I worked for a long time to find a way to have discrete "rooms" or
"forums" on my Synchronet BBS, COMM*Net. In general, I like the form of
Compuserve's forums in that I can go into a topic-driven area and find
*everything* on that topic. And while BBSes in general allow this in
separate message areas and file areas, etc..., as a new user I found
this cumbersome and confusing. Plus, in my view, an online environment
needs to approximate understandable models for as broad a user-mind
base as needed. So - I wanted rooms.

Now, I know that many sysops and some power users won't like rooms. They
like speed and know how to get it out of the boards they use. However,
this "room" concept is priceless for many uses, plus, I'm stubborn and
used to think that I have a quick learning curve, and getting "rooms"
was stuck in my head (most of you know *that* feeling). I had to solve
it.

I am not a programmer, which will be abundantly obvious to any better
skilled person than I, and I'm sure many others could have (and may
now) seen this as a silly, easy problem. But there sure are a lot of
sysops (a couple are successful programmers too) who haven't done it,
and I was getting nowhere asking for help. So I plugged ahead...

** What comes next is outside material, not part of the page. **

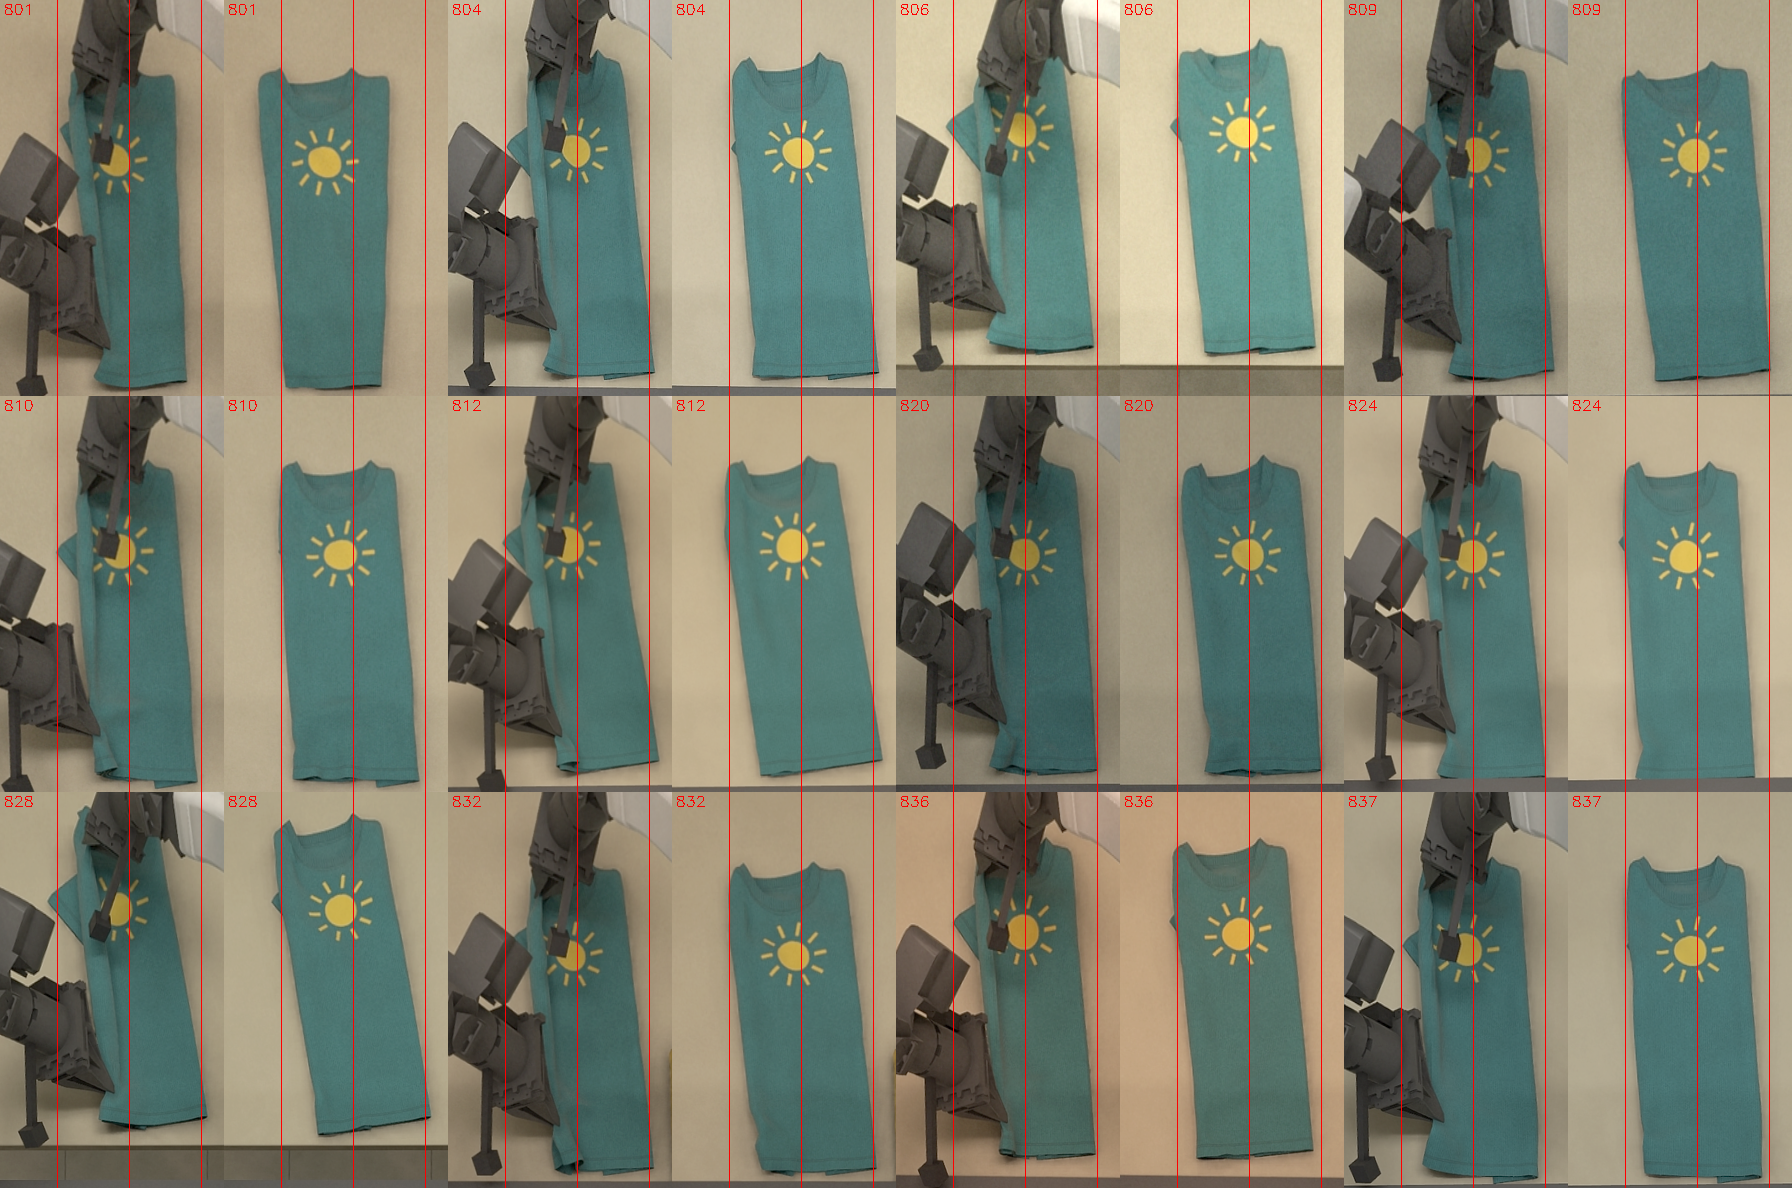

[It's easy to spot me in a crowd. I'm the one with the brick-patterned
imprint on my forehead.]

                             -------------

                             Rooms Defined

        I define a room as a BBS area that can have every capability of
        the BBS itself, but may also have very limited capabilities;
        message areas, file areas, chat, text files, bulletins, and
        any doors or other external services I want.

        This doesn't sound too unique except that none of the room
        contents can be visible or scan-able from outside the room in
        the main board, and vice-versa. That means it is isolated
        totally and users in the room can do a new_scan_all and NOT have
        the rest of the board scanned too. And, users outside the room
        can't see or access any of the room's functions.

        Plus, to be the best modification, it needs to be integral to
        SBBS and not have the lags and clumsiness I associate with
        doors and some other external applications I've seen.


                     The Benefits I Want From Rooms

        1. If I want to run a totally separate BBS for a certain
        function, user group, or whatever, I want to do that from INSIDE
        my existing command shell, without running separate instances of
        some other BBS as a door. It should be able to have EVERY SBBS
        function within itself without interacting with the MAIN board.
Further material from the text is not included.